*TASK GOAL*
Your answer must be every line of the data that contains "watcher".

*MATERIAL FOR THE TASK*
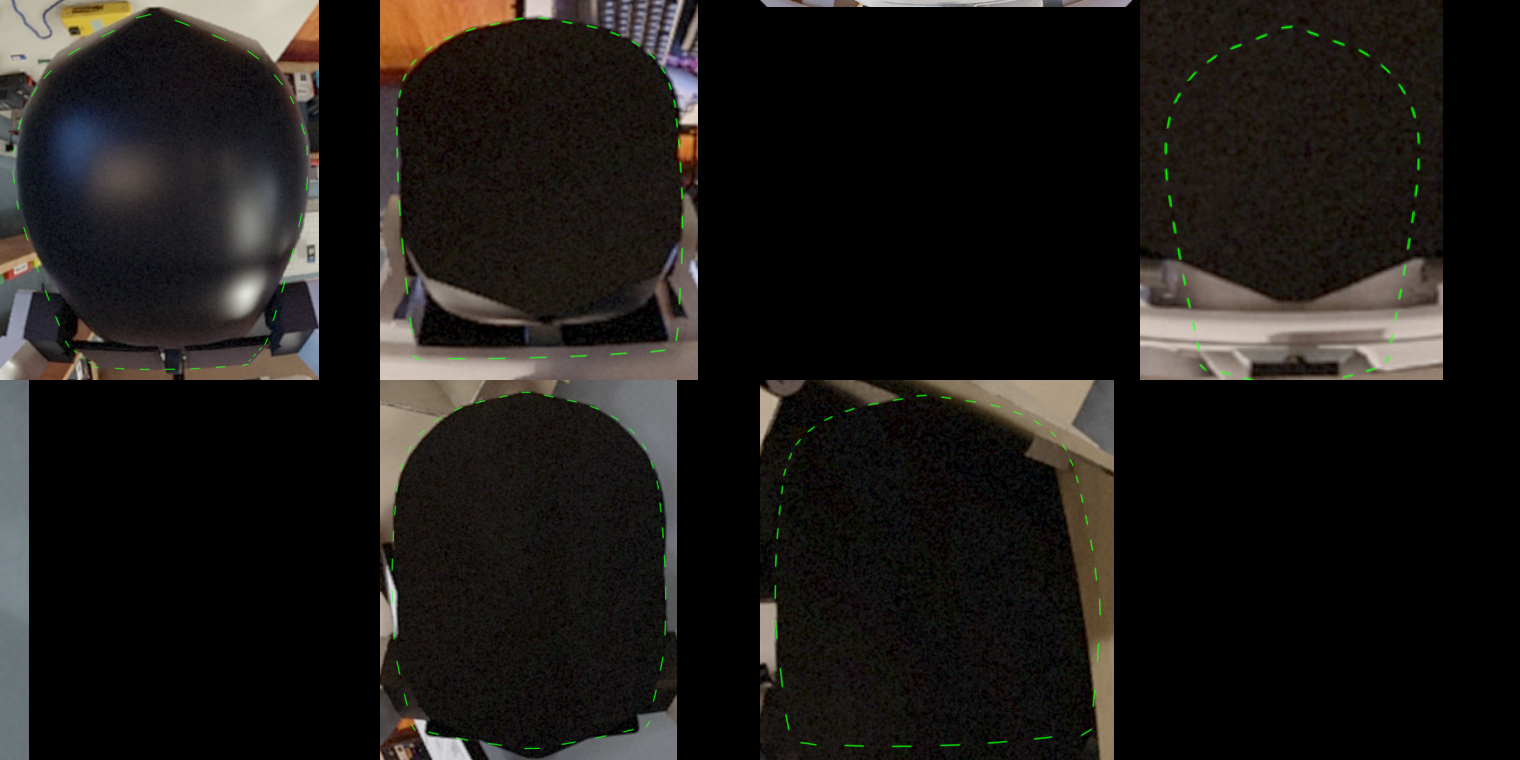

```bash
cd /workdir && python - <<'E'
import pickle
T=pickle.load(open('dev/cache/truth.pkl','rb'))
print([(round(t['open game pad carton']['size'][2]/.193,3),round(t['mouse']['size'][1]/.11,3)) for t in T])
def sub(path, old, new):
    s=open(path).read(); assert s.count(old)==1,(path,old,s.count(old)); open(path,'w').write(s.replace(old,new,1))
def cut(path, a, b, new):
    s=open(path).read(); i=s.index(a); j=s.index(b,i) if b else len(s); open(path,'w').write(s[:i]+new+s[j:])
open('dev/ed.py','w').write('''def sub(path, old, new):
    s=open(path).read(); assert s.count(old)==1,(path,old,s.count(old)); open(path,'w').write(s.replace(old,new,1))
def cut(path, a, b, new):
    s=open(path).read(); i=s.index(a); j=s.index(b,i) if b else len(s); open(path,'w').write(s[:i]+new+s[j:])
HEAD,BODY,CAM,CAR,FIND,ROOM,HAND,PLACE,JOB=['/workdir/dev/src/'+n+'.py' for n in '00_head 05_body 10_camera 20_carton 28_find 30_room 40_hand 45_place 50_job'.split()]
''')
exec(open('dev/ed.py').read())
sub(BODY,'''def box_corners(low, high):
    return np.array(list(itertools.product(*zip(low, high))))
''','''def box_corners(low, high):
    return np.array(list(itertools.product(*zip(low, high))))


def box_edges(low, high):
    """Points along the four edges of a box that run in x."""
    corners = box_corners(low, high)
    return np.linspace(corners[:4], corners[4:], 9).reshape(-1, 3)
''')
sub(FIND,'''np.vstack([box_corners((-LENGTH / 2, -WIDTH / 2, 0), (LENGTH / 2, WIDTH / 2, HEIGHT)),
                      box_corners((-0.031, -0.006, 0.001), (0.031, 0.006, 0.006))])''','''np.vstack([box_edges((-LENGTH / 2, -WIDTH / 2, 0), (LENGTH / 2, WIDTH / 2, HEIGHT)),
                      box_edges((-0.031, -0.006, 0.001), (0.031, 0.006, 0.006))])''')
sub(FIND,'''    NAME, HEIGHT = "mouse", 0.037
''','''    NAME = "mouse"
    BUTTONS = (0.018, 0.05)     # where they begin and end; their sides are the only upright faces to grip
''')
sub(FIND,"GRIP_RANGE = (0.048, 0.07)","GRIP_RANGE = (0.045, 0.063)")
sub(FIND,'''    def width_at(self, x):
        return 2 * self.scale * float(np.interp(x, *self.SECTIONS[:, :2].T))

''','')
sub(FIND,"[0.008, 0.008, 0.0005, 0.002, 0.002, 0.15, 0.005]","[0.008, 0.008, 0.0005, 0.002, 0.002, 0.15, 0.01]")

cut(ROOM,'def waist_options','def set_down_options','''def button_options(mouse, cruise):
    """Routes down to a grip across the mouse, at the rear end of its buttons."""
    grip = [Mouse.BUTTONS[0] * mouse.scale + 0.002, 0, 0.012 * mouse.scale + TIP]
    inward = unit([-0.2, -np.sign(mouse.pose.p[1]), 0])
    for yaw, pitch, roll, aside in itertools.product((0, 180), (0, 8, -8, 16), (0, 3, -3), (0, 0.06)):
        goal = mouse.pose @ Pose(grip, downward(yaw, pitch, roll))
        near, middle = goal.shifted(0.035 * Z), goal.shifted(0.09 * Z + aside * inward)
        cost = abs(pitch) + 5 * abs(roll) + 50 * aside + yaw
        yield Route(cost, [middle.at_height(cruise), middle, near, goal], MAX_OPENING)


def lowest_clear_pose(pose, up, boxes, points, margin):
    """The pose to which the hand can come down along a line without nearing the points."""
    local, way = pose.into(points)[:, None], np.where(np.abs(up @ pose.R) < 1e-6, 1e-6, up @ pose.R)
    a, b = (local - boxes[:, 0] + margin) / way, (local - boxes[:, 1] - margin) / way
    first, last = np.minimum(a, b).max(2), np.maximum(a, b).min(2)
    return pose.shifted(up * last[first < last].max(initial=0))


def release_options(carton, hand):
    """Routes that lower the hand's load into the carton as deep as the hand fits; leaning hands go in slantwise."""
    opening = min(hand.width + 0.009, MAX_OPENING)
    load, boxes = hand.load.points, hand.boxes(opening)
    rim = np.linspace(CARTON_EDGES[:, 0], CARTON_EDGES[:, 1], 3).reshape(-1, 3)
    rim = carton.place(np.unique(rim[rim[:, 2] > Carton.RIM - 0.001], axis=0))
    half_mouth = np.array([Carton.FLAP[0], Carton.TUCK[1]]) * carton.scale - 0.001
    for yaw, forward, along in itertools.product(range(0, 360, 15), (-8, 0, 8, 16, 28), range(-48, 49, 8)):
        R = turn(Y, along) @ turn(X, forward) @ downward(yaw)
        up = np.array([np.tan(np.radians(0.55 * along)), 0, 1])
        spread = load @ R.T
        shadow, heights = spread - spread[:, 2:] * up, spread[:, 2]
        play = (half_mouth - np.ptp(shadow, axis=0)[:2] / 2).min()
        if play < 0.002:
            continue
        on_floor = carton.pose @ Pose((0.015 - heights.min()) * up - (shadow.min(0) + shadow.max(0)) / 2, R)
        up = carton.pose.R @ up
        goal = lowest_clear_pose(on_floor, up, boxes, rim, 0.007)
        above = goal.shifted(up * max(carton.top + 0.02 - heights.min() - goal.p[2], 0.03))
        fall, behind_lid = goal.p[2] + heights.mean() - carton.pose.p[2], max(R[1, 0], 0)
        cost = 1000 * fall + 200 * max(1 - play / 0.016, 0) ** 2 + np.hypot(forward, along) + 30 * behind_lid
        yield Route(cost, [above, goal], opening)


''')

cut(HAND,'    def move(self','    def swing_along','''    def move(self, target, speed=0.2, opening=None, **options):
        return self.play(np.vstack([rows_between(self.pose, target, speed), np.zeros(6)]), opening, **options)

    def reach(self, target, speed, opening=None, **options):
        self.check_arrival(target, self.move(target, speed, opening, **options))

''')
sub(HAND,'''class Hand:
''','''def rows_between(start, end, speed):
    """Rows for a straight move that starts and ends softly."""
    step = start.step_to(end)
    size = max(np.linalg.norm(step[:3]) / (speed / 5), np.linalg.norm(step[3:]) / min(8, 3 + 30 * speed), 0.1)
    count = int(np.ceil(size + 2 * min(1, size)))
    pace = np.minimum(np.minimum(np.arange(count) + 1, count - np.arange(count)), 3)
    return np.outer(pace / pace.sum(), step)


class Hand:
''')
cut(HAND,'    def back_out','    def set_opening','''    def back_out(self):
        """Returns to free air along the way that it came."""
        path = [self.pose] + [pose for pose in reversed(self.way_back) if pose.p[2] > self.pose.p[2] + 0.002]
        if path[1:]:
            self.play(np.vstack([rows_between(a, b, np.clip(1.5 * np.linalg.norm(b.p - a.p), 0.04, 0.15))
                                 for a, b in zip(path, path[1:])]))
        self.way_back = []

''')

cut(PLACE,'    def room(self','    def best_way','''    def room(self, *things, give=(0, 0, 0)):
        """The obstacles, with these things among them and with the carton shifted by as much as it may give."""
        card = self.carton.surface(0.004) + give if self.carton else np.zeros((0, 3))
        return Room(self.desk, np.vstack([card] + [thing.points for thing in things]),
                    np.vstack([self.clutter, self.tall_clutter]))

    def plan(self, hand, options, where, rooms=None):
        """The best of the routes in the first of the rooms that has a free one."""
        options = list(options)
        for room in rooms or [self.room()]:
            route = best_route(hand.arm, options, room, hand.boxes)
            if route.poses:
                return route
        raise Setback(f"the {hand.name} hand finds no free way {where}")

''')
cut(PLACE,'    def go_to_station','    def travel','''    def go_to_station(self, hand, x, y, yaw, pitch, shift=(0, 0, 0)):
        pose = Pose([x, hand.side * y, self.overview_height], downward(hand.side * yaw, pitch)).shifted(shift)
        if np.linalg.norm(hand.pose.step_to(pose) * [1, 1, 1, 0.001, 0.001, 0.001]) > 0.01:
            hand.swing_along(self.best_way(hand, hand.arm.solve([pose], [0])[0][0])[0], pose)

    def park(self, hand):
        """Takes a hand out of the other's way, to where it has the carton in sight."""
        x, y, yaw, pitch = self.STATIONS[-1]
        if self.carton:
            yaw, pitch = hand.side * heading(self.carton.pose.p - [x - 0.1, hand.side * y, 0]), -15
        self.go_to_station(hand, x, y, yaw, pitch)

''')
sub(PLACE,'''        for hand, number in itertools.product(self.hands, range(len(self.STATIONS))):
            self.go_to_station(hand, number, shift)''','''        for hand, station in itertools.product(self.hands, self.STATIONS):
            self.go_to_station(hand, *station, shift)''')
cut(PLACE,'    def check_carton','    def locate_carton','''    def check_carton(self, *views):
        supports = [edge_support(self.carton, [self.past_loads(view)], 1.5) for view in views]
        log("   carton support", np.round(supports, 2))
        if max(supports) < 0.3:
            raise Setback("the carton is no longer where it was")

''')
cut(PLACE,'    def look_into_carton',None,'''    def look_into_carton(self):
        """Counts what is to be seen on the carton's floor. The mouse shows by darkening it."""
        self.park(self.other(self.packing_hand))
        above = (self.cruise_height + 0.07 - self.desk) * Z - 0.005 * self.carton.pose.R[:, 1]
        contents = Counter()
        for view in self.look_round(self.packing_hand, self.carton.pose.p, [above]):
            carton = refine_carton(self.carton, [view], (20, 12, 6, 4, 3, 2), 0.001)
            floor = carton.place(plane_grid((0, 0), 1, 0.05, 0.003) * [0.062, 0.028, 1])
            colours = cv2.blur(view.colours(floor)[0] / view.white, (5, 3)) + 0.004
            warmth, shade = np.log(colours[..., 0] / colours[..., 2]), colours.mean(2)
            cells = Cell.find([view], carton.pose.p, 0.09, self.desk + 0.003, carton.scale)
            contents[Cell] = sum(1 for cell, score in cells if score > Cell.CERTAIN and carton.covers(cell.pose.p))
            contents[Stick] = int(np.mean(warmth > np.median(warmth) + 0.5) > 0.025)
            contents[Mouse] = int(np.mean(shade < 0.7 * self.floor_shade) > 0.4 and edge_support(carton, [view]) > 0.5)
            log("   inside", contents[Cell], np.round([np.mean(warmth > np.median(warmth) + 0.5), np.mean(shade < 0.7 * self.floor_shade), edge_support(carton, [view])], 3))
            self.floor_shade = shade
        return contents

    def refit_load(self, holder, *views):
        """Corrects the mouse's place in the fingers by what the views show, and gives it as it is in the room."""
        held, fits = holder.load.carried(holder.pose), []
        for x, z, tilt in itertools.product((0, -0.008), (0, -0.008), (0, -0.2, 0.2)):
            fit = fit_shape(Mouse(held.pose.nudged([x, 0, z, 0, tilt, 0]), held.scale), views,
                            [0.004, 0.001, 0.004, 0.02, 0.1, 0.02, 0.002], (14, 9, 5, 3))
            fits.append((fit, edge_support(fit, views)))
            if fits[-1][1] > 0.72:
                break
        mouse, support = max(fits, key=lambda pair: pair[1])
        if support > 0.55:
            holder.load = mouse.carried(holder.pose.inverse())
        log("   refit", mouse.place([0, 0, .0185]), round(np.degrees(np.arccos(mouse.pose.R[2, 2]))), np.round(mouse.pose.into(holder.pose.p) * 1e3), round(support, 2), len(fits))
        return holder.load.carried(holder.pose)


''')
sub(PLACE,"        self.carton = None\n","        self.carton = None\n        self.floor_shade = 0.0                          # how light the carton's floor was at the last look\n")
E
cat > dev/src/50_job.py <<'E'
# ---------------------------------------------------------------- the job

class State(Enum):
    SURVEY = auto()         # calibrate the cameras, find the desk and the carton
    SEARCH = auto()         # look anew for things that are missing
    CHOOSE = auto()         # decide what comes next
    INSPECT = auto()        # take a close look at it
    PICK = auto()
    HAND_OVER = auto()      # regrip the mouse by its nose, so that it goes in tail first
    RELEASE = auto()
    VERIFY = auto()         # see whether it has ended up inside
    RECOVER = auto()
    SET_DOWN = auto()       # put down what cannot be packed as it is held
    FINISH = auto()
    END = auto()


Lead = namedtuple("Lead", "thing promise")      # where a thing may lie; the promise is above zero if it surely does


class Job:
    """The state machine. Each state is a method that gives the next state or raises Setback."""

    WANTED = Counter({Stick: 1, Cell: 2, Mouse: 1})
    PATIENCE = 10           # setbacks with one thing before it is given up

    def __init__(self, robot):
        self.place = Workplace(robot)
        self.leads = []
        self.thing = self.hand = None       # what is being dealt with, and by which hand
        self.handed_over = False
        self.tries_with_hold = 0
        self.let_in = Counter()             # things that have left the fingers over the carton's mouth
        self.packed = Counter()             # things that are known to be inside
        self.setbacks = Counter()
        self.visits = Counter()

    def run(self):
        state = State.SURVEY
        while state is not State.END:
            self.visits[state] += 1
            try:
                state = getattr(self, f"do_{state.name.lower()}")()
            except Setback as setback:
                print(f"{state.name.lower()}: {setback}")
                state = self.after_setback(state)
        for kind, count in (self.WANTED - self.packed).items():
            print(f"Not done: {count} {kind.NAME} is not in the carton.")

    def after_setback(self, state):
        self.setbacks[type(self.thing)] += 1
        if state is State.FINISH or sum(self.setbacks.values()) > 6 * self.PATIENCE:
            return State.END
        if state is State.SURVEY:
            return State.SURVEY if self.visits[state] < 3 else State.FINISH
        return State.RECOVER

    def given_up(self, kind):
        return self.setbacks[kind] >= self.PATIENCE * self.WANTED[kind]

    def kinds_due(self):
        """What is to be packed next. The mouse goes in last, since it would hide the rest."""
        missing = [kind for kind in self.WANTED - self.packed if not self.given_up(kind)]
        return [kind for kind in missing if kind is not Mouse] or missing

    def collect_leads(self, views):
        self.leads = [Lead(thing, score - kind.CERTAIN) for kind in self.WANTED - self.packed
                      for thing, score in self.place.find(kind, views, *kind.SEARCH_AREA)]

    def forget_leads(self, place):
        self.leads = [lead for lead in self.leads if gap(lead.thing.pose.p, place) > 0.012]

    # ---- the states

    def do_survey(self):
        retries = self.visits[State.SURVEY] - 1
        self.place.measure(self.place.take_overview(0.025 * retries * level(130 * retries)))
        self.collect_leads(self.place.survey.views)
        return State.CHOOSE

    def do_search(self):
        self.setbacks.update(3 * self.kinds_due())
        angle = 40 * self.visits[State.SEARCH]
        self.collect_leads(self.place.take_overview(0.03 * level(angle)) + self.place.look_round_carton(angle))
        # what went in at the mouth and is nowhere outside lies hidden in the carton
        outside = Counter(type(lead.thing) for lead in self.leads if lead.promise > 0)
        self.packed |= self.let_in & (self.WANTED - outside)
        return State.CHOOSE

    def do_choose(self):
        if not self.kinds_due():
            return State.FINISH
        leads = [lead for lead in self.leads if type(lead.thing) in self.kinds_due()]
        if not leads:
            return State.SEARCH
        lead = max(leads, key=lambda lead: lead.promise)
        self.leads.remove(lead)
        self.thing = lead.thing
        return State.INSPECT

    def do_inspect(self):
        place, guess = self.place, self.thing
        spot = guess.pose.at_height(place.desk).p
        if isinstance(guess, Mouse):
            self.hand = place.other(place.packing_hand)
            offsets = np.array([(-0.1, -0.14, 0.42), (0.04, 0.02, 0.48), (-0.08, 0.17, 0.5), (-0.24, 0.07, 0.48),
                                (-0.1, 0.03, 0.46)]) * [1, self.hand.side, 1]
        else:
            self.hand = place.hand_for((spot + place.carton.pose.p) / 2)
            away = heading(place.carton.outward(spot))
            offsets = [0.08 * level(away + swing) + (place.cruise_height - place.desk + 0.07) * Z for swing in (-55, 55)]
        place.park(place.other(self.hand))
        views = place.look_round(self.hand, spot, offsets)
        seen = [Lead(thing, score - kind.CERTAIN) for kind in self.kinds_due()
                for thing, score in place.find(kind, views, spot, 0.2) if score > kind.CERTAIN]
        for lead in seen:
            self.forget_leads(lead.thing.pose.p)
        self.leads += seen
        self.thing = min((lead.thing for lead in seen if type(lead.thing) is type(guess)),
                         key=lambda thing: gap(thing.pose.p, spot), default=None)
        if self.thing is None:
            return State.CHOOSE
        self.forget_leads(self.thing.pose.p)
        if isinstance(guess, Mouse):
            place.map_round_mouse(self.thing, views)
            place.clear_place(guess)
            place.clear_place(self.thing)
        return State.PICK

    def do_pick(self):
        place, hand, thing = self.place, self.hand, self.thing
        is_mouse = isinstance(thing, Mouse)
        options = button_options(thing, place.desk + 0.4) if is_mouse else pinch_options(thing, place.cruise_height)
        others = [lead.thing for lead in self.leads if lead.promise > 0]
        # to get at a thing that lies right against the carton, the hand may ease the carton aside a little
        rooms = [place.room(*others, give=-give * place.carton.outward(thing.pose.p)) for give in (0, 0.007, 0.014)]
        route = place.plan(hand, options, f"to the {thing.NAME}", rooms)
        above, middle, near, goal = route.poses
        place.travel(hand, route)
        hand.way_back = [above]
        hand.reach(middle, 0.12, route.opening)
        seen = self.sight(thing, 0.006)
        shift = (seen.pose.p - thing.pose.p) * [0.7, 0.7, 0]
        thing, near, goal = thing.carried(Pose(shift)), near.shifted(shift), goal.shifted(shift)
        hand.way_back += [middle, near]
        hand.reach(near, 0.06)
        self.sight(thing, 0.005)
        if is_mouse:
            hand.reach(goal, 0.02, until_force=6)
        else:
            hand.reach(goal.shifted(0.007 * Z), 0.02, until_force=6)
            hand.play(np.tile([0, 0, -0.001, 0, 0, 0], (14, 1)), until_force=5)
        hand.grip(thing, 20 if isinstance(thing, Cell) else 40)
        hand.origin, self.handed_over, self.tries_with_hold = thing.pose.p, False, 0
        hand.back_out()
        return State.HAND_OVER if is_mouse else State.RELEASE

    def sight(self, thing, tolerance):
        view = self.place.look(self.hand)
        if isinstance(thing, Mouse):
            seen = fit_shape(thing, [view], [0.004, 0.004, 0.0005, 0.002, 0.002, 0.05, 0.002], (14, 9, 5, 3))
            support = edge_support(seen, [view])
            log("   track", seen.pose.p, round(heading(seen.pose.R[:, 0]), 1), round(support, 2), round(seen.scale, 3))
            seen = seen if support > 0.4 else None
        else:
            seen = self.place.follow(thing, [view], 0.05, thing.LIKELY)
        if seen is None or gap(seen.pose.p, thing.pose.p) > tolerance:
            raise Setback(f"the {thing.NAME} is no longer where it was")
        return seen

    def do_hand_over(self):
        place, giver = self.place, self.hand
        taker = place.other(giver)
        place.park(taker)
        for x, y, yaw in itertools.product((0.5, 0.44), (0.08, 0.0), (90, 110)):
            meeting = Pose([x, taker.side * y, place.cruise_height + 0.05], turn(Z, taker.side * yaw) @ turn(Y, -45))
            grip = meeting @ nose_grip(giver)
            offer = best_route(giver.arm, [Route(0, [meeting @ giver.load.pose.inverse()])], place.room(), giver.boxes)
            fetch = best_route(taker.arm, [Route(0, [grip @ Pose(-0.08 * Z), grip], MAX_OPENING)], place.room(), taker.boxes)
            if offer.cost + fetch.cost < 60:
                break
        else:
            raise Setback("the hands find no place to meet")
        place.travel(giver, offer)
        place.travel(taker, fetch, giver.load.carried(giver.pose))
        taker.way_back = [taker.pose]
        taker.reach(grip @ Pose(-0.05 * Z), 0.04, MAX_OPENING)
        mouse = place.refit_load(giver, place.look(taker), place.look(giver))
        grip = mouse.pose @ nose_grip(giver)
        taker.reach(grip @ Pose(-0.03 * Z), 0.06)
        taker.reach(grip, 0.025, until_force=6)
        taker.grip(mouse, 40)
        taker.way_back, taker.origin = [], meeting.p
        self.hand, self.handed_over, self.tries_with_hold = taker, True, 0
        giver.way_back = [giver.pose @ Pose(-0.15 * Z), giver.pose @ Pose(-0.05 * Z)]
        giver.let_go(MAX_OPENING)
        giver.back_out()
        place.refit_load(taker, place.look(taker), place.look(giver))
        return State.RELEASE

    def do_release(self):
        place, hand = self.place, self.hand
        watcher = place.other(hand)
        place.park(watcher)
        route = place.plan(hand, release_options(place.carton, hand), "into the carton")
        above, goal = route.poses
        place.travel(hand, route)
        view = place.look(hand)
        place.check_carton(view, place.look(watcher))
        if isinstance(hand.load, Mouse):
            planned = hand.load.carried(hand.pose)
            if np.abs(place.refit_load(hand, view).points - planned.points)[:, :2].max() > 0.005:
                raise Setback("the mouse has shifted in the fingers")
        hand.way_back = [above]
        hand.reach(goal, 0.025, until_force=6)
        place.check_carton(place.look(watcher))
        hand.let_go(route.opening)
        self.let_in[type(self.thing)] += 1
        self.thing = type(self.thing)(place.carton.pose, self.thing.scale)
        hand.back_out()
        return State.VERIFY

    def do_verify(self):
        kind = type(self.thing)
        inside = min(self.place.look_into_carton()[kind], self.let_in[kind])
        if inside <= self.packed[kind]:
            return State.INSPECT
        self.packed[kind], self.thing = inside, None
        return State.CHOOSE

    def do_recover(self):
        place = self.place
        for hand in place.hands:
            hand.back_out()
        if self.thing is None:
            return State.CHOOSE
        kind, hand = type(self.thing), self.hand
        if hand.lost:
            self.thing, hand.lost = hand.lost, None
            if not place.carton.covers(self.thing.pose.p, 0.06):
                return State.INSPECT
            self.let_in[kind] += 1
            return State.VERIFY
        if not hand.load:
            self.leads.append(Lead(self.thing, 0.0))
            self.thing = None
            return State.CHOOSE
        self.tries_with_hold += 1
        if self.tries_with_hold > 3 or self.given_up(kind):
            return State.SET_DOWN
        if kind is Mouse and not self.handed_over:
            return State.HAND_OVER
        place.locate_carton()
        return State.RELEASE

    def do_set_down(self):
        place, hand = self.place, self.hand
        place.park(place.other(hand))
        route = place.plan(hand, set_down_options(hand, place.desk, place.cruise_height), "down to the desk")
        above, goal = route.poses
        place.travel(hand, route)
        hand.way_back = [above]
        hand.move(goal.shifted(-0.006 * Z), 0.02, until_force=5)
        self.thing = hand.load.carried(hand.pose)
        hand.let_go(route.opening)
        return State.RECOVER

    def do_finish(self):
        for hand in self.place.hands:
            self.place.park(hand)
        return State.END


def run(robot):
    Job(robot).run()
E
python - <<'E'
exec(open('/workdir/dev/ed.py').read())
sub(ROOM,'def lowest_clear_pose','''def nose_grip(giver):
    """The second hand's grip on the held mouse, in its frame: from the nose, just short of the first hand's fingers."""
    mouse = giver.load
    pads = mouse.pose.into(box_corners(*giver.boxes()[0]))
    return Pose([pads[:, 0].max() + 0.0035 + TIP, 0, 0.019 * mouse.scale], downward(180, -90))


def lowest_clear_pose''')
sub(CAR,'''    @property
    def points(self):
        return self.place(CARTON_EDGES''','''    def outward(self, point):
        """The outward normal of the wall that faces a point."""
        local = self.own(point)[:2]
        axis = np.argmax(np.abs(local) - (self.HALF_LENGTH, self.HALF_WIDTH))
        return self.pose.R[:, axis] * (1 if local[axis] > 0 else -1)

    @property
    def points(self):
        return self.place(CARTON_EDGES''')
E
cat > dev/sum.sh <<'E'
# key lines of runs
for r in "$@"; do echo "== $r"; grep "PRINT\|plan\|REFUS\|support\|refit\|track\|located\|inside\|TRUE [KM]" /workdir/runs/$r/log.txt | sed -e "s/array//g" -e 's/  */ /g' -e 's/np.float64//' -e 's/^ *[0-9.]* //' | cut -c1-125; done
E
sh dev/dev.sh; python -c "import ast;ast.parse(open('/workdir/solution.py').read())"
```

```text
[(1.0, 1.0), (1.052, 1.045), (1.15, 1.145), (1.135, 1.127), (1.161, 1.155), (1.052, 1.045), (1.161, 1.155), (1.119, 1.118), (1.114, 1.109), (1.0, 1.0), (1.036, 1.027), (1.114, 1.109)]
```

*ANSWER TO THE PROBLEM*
        watcher = place.other(hand)
        place.park(watcher)
        place.check_carton(view, place.look(watcher))
        place.check_carton(place.look(watcher))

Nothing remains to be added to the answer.